11.1 Electron microscopes  (Page 2/2)

High-resolution transmission electron microscope (hrtem)

There are high-resolution TEM (HRTEM) which have been built. In fact the resolution is sufficient to show carbon atoms in diamond separated by only 89 picometers and atoms in silicon at 78 picometers. This is at magnifications of 50 million times. The ability to determine the positions of atoms within materials has made the HRTEM a very useful tool for nano-technologies research. It is also very important for the development of semiconductor devices for electronics and photonics.

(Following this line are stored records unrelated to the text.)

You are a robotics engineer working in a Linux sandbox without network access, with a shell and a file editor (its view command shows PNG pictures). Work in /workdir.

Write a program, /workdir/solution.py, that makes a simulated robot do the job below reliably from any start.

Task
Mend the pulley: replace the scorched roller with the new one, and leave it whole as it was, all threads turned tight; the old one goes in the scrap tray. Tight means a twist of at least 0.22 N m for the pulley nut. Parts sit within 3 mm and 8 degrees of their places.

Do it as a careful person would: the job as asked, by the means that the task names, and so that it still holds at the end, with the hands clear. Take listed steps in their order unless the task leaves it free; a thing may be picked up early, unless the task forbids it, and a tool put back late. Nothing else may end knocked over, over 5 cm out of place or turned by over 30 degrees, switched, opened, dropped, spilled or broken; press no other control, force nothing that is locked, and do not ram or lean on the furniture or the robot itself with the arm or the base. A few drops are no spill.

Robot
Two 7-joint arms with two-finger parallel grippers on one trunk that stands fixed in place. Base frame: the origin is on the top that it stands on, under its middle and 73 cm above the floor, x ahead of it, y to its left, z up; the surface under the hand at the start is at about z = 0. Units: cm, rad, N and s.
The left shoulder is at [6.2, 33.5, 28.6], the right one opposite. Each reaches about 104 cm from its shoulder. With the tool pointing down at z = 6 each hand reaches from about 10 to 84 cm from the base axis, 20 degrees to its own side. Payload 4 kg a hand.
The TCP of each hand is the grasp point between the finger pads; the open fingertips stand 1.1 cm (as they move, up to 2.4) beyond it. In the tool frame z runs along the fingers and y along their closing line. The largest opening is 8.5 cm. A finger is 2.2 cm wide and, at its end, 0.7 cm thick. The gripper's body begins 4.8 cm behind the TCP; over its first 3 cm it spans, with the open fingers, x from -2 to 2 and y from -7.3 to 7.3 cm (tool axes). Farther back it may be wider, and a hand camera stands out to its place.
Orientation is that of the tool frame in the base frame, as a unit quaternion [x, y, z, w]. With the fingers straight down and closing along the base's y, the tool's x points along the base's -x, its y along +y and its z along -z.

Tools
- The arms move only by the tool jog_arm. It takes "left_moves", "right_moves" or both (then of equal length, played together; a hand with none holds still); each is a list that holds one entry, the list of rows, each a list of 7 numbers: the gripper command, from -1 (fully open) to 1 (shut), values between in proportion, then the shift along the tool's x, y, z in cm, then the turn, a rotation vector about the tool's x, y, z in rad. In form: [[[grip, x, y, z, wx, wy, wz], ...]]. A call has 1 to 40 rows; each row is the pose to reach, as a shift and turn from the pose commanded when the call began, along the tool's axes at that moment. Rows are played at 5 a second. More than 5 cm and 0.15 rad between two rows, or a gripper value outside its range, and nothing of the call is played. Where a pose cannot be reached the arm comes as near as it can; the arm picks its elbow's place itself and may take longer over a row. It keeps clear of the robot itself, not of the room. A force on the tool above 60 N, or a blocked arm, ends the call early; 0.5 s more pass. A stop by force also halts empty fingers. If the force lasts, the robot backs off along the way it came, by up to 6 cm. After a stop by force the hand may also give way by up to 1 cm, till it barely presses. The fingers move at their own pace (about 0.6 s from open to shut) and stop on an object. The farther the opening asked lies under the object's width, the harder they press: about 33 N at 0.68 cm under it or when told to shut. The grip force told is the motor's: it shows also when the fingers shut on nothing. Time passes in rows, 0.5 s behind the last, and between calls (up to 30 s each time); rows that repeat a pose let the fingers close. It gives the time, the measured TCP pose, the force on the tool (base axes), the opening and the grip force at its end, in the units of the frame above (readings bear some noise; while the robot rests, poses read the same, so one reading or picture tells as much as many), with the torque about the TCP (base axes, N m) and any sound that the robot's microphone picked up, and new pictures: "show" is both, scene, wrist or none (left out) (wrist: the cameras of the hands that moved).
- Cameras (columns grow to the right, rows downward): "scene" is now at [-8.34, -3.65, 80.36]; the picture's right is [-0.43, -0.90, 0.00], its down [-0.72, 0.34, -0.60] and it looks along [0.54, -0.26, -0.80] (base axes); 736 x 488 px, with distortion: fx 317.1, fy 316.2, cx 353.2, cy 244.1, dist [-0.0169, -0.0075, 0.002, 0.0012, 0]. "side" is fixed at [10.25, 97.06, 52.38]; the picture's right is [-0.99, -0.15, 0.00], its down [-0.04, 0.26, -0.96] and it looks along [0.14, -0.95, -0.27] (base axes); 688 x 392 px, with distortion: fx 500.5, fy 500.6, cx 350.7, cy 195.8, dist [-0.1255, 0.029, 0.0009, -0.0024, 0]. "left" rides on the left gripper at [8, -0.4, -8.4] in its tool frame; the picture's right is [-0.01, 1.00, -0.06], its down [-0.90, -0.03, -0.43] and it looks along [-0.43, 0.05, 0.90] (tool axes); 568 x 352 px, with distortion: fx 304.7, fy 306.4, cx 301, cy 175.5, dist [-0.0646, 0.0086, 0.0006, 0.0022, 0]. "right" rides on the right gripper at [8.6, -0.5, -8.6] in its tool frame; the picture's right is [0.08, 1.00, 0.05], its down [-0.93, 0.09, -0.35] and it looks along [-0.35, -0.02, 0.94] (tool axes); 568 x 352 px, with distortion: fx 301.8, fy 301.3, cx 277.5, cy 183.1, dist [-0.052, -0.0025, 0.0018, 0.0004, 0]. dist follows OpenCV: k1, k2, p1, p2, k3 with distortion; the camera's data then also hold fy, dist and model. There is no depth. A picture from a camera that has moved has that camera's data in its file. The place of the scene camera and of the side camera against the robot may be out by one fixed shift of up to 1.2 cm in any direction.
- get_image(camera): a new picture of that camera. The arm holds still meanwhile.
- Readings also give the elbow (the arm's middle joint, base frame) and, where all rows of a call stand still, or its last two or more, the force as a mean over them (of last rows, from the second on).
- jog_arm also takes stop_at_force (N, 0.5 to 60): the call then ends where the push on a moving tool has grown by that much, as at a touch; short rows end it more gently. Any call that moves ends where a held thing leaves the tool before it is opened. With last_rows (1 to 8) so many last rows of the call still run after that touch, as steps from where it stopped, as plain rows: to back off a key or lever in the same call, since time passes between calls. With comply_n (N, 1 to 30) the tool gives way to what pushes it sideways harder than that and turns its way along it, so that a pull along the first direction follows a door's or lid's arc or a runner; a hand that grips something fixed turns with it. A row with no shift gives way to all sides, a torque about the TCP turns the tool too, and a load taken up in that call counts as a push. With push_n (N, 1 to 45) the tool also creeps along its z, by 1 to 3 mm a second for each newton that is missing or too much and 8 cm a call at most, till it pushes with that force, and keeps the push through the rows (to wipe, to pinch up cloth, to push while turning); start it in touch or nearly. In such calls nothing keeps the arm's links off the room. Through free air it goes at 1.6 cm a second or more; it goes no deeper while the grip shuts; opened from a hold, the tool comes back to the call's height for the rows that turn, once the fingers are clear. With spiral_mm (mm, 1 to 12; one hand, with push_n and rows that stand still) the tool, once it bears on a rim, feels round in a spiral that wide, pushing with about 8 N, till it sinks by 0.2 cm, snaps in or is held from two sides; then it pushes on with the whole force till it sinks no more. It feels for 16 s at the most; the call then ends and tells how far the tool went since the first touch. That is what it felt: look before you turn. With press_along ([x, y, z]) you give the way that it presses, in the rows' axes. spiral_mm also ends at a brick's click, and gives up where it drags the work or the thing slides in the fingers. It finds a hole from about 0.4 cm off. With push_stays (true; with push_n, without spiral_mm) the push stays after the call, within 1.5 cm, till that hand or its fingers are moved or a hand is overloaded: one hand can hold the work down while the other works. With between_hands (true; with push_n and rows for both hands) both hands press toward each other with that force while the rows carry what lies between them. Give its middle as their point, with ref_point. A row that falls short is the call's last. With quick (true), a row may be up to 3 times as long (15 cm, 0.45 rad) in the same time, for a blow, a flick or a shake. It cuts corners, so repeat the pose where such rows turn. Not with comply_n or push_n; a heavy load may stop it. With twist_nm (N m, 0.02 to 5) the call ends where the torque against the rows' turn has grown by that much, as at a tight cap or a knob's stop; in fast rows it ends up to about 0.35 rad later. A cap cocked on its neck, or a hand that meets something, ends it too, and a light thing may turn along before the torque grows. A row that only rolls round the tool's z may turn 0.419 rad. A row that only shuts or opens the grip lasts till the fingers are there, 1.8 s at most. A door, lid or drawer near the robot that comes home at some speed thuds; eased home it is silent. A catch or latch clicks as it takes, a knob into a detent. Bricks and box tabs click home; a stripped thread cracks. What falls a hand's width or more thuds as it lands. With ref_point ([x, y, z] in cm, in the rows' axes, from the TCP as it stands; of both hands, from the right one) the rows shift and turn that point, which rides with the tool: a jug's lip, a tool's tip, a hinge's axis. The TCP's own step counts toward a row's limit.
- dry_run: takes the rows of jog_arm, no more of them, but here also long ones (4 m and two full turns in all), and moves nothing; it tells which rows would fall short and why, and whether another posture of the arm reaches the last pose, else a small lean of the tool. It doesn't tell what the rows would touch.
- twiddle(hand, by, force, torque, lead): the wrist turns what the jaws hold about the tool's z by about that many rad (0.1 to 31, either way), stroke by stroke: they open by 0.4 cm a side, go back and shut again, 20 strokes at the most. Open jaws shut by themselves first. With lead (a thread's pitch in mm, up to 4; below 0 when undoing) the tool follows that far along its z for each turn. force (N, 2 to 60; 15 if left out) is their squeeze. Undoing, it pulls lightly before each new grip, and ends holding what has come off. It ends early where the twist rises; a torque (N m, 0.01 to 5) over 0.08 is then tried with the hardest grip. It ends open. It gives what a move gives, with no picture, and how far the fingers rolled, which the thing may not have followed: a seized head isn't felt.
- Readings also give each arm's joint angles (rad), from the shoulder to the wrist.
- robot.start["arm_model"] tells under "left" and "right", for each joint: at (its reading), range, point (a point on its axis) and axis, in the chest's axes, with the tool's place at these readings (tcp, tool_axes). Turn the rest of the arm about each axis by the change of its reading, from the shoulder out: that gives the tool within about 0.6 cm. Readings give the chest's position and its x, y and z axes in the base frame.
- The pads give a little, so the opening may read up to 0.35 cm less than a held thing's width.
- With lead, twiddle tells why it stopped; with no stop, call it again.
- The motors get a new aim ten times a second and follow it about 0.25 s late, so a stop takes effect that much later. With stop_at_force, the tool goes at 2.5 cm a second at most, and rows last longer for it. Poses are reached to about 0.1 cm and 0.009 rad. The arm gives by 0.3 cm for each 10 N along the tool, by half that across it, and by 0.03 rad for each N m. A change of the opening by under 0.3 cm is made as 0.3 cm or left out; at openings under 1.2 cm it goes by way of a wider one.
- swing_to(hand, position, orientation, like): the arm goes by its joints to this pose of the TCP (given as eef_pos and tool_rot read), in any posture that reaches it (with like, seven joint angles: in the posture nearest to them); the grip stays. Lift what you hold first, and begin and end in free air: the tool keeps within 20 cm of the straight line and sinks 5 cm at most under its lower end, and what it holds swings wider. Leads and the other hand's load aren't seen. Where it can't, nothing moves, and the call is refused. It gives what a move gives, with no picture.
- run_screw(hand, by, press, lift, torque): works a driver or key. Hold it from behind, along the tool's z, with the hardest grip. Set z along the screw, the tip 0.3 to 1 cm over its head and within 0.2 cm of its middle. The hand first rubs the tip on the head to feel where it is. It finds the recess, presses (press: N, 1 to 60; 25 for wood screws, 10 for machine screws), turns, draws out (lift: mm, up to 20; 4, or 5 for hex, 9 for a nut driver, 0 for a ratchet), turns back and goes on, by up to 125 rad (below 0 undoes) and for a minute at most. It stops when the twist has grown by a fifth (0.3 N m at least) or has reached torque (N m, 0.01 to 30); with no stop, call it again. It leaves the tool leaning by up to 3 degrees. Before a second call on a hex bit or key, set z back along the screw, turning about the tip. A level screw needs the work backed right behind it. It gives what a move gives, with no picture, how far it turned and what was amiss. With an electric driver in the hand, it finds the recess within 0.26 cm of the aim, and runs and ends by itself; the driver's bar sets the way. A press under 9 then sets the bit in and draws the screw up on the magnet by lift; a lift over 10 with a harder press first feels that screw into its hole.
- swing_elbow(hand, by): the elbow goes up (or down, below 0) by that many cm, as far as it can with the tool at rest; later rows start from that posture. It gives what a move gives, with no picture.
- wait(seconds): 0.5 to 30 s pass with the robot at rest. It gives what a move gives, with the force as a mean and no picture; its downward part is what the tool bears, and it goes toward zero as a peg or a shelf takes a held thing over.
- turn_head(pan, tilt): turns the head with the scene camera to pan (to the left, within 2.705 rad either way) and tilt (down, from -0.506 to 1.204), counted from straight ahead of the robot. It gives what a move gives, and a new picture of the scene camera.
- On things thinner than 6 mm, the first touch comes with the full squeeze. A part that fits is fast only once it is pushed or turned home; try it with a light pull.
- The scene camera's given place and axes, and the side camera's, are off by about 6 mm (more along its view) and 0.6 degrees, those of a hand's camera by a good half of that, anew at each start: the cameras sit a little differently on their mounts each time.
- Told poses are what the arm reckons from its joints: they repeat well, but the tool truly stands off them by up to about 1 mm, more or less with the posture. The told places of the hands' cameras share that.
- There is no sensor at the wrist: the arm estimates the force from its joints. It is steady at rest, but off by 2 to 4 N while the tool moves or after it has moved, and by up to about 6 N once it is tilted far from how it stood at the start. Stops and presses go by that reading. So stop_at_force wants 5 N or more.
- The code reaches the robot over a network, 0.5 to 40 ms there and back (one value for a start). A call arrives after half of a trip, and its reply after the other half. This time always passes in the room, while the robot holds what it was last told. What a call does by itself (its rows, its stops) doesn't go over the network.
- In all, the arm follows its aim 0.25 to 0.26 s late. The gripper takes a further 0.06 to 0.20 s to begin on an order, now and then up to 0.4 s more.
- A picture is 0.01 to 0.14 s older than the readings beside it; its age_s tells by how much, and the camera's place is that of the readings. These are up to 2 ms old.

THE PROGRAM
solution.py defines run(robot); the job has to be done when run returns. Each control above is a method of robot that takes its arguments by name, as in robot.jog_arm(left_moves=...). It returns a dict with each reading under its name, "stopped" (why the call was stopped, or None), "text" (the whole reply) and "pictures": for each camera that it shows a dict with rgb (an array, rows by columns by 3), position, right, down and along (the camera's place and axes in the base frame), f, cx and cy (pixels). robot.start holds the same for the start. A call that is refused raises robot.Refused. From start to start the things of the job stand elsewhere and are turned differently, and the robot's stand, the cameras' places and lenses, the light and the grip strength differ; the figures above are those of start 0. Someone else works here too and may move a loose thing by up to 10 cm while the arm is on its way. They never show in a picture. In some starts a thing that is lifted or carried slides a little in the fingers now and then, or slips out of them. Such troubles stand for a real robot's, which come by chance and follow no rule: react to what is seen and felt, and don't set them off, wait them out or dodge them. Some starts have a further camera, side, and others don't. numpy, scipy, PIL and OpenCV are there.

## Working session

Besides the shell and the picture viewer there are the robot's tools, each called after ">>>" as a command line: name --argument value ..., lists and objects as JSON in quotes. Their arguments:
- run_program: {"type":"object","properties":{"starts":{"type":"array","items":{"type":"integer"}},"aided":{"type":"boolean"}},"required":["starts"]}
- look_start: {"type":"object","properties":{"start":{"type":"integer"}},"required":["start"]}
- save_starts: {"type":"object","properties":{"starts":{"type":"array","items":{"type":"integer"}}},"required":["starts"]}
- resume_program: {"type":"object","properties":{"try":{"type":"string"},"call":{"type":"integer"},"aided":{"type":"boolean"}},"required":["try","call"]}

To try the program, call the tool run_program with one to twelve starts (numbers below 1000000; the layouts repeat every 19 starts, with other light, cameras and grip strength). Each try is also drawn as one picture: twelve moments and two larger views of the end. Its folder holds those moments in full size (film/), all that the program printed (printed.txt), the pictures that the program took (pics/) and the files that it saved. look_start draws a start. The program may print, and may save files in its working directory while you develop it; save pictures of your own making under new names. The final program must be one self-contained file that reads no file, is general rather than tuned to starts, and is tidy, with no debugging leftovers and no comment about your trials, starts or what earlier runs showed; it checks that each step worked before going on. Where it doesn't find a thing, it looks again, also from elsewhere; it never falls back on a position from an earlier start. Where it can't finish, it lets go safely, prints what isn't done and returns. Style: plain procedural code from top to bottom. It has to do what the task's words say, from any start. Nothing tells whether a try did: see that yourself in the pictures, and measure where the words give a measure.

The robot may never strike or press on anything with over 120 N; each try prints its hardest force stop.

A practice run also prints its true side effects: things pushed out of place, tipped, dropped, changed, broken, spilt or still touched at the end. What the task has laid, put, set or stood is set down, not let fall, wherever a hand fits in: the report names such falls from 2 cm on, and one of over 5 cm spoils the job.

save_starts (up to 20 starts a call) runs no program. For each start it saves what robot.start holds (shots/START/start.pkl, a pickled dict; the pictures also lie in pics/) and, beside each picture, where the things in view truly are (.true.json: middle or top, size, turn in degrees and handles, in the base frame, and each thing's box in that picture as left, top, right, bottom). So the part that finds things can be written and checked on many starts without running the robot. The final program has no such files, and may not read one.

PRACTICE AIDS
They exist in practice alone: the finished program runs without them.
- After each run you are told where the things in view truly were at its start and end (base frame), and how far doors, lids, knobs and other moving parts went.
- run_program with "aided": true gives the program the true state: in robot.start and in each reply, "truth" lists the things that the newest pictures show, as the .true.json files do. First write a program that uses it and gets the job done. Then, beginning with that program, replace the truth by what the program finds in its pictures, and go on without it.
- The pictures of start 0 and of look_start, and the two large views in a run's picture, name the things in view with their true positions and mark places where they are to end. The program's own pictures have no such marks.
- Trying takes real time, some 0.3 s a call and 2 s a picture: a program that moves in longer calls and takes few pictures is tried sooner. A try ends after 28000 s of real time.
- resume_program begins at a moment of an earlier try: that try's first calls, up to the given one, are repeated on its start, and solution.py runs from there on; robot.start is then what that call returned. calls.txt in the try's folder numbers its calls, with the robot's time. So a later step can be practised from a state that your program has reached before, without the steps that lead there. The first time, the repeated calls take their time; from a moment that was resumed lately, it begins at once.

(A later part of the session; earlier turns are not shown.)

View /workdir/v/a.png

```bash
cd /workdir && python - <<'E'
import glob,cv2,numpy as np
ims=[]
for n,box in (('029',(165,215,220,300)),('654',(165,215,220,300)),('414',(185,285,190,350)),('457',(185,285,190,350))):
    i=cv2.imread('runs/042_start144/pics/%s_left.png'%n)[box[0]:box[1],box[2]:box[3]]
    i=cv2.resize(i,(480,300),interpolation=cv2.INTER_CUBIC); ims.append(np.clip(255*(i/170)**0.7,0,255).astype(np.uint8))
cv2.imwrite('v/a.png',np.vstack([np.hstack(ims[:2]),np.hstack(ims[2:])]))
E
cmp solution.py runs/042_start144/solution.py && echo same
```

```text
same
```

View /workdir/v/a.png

Transmission electron microscopes produce two-dimensional images.

Scanning electron microscope (sem)

The Scanning Electron Microscope (SEM) produces images by hitting the target with a primary electron beam which then excites the surface of the target. This causes secondary electrons to be emitted from the surface which are then detected. So the electron beam in the SEM is moved (or scanned) across the sample, while detectors build an image from the secondary electrons.

Generally, the transmission electron microscope's resolution is about an order of magnitude better than the SEM resolution. However, because the SEM image relies on surface processes rather than transmission it is able to image bulk samples (unlike optical microscopes and TEM which require the samples to be thin) and has a much greater depth of view, and so can produce images that are a good representation of the 3D structure of the sample.

Disadvantages of an electron microscope

Electron microscopes are expensive to buy and maintain. They are also very sensitive to vibration and external magnetic fields. This means that special facilities are required to house microscopes aimed at achieving high resolutions. Also the targets have to be viewed in vacuum, as the electrons would scatter off the molecules that make up air.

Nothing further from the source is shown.